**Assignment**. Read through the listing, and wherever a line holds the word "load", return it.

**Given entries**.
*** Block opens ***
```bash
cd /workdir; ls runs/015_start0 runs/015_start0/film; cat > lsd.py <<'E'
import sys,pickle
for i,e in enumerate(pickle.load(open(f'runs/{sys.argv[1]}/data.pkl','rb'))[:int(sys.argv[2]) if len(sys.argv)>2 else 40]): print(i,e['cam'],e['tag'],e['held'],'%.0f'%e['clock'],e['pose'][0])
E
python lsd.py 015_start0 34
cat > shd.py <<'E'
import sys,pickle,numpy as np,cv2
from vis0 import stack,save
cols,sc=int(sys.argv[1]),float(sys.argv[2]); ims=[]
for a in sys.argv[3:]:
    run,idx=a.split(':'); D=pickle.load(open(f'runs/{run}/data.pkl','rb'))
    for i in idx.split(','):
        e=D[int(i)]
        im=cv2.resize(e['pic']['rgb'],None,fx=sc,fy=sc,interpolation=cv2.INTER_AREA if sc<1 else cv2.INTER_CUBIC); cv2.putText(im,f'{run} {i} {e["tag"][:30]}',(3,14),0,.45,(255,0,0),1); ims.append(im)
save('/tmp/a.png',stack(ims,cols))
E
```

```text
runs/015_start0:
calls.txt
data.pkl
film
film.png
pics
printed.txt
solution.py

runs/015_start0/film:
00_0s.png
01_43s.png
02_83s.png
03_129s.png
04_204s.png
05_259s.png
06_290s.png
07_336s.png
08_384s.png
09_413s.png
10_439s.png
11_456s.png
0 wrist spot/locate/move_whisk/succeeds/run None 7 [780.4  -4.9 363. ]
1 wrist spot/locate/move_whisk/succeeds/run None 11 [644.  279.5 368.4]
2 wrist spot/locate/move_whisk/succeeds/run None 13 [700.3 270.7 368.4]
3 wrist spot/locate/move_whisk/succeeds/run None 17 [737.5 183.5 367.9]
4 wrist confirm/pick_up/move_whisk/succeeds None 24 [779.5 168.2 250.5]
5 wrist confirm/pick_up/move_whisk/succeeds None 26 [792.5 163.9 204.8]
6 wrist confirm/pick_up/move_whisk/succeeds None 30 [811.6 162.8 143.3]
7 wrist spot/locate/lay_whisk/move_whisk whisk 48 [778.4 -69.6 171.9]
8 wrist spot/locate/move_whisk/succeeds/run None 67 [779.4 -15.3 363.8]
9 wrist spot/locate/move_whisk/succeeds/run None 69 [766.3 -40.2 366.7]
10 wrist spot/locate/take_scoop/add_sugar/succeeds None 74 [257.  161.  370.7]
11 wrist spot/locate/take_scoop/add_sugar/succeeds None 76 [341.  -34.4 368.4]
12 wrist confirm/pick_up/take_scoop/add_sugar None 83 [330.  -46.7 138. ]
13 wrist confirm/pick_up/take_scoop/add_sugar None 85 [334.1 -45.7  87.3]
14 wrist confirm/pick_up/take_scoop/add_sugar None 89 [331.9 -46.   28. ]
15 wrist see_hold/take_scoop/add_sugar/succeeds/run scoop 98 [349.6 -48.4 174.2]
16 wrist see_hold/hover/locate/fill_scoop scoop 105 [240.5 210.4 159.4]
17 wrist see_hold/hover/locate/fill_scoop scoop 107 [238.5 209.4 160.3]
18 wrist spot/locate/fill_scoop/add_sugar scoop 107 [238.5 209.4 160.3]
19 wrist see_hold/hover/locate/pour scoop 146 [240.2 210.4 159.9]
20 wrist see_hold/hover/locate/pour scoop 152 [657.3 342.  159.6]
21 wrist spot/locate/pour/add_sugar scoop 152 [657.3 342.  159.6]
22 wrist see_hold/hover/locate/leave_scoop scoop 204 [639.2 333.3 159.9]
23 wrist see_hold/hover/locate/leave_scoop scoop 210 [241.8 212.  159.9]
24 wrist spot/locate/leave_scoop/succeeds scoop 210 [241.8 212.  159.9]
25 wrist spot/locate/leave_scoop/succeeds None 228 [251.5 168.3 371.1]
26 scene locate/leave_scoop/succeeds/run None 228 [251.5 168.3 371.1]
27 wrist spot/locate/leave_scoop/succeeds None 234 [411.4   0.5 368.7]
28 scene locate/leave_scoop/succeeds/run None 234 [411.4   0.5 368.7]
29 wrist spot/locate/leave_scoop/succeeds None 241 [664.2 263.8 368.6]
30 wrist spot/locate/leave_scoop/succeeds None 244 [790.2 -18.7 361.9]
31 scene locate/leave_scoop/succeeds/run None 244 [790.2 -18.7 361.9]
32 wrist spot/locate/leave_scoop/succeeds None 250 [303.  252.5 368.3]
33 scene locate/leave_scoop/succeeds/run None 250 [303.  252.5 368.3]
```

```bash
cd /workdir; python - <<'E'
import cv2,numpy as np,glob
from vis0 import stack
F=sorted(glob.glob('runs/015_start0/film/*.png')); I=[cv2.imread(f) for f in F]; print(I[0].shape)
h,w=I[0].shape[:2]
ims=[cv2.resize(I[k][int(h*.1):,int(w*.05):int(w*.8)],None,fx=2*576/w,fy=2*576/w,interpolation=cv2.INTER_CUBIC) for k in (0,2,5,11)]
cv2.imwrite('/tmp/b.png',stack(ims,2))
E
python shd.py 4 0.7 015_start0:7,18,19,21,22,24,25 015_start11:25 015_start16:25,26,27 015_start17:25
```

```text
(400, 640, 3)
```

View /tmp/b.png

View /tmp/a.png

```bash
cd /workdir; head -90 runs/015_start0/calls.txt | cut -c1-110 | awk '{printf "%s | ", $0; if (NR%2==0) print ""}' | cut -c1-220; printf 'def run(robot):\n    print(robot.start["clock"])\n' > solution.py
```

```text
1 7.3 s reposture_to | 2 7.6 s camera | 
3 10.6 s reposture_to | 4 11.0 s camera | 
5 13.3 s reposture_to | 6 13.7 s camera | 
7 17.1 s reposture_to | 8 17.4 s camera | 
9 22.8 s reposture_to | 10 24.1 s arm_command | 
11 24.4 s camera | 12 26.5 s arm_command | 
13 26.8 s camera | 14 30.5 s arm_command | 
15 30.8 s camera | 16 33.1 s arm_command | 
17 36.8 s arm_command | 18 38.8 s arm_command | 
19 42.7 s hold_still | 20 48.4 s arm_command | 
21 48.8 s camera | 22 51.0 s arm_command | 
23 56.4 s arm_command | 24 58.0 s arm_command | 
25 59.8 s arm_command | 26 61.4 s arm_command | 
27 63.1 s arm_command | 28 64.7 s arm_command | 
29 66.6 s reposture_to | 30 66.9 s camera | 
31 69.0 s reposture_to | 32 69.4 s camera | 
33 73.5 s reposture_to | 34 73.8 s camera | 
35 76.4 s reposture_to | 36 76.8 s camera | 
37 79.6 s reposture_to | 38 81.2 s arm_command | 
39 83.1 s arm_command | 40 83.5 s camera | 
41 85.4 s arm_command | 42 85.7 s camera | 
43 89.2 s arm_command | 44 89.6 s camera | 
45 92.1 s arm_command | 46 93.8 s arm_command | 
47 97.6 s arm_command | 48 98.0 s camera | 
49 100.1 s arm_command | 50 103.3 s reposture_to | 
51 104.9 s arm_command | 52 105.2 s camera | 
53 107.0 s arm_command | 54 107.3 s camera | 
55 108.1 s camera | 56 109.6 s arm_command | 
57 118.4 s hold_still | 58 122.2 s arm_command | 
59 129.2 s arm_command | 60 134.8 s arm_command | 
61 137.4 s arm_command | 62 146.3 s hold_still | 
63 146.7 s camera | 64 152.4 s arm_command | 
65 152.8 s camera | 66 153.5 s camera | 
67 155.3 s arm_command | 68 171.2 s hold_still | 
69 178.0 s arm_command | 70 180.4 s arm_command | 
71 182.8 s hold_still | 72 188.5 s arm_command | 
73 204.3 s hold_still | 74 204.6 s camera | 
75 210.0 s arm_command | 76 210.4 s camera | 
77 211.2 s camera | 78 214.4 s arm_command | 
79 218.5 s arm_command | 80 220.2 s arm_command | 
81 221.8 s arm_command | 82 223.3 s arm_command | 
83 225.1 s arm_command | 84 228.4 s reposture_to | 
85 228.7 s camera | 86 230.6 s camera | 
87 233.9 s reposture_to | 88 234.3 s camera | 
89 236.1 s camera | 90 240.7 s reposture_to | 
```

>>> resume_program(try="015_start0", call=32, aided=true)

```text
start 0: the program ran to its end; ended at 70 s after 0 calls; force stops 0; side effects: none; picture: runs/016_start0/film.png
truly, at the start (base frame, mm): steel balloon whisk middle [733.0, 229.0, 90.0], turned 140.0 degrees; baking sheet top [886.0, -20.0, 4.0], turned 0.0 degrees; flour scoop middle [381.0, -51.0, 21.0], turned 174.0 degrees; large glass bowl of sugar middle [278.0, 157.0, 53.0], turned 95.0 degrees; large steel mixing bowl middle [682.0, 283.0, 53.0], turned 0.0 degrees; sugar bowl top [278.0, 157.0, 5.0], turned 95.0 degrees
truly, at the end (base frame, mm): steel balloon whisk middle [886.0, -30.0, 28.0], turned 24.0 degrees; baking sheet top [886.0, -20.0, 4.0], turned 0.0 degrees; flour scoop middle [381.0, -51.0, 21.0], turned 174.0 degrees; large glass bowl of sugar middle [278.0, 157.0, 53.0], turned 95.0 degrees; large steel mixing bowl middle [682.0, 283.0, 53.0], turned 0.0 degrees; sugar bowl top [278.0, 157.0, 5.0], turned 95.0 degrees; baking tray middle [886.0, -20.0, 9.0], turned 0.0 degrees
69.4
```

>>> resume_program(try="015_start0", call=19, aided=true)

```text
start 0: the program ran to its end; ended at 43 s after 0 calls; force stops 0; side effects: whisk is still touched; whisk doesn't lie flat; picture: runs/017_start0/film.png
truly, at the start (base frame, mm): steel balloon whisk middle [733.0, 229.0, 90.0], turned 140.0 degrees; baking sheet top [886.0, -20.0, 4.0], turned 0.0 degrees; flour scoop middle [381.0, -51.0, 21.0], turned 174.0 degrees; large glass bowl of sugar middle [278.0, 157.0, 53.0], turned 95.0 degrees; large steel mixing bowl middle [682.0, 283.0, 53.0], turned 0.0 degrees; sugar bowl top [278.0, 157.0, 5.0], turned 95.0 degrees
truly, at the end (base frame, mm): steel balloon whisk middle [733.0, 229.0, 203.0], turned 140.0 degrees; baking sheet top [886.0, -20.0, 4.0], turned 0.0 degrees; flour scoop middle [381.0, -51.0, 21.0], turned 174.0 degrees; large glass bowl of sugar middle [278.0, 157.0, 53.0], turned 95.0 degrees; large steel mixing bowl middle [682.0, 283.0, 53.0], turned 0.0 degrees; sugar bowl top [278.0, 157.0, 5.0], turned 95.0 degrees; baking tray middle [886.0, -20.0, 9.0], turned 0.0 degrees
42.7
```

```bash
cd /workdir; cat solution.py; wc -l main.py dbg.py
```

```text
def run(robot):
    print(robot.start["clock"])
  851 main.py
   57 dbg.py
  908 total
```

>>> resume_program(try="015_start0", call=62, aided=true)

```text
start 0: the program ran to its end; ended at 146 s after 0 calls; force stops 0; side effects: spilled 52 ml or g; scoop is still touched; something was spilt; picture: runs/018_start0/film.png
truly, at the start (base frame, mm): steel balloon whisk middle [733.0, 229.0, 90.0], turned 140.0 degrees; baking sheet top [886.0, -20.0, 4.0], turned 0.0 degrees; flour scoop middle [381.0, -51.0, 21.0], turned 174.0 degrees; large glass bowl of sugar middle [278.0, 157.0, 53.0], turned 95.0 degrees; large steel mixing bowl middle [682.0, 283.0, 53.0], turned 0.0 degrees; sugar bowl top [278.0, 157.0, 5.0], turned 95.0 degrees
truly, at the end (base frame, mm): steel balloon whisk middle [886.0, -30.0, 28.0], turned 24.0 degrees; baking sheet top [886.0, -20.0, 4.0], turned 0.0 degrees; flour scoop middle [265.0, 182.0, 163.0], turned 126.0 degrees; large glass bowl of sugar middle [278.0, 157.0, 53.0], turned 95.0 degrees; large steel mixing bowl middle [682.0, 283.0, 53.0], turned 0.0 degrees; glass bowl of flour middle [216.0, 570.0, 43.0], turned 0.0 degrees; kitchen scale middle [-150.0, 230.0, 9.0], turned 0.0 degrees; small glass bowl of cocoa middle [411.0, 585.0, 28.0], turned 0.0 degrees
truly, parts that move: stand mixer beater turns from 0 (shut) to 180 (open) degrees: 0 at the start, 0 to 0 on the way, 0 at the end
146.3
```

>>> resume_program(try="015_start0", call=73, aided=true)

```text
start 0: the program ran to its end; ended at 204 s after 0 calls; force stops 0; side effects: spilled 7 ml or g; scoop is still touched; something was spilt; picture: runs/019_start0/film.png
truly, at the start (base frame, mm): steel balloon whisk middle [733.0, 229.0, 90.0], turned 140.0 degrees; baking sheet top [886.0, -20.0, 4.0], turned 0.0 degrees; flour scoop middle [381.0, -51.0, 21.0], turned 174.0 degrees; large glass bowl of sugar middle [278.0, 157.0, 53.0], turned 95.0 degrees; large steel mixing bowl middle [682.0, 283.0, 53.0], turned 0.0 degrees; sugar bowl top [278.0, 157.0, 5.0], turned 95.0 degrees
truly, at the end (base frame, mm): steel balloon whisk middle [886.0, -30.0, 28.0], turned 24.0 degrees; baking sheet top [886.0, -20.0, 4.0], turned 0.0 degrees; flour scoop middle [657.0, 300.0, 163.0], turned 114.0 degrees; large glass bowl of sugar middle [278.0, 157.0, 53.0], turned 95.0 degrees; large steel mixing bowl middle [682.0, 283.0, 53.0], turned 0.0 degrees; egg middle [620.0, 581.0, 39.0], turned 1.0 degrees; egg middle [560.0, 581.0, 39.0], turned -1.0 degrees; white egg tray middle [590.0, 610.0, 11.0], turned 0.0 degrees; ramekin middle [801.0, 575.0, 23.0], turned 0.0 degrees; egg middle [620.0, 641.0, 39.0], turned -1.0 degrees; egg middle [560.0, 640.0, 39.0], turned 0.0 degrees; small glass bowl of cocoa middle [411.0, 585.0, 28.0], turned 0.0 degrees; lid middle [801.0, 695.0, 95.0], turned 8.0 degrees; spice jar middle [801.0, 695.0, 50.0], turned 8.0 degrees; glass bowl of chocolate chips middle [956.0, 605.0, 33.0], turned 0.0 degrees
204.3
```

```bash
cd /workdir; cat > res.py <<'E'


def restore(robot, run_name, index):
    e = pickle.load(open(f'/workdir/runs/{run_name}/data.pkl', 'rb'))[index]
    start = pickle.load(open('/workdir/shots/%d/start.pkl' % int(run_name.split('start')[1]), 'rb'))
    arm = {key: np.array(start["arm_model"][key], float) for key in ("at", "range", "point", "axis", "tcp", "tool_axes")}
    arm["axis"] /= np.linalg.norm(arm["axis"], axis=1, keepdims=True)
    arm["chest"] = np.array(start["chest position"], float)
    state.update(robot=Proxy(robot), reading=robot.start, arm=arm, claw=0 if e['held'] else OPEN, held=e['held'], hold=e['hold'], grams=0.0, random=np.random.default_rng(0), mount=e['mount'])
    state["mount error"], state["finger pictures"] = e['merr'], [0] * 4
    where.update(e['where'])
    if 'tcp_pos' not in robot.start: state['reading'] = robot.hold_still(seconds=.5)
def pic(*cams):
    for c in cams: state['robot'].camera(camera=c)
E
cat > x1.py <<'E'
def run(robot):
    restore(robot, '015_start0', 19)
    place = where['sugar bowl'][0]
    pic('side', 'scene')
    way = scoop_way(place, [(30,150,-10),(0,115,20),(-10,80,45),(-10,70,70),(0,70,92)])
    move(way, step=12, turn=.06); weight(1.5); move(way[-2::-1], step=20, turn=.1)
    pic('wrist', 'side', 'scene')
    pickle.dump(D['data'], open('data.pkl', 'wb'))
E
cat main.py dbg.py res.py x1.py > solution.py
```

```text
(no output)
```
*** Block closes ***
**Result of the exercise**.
for i,e in enumerate(pickle.load(open(f'runs/{sys.argv[1]}/data.pkl','rb'))[:int(sys.argv[2]) if len(sys.argv)>2 else 40]): print(i,e['cam'],e['tag'],e['held'],'%.0f'%e['clock'],e['pose'][0])
    run,idx=a.split(':'); D=pickle.load(open(f'runs/{run}/data.pkl','rb'))
    e = pickle.load(open(f'/workdir/runs/{run_name}/data.pkl', 'rb'))[index]
    start = pickle.load(open('/workdir/shots/%d/start.pkl' % int(run_name.split('start')[1]), 'rb'))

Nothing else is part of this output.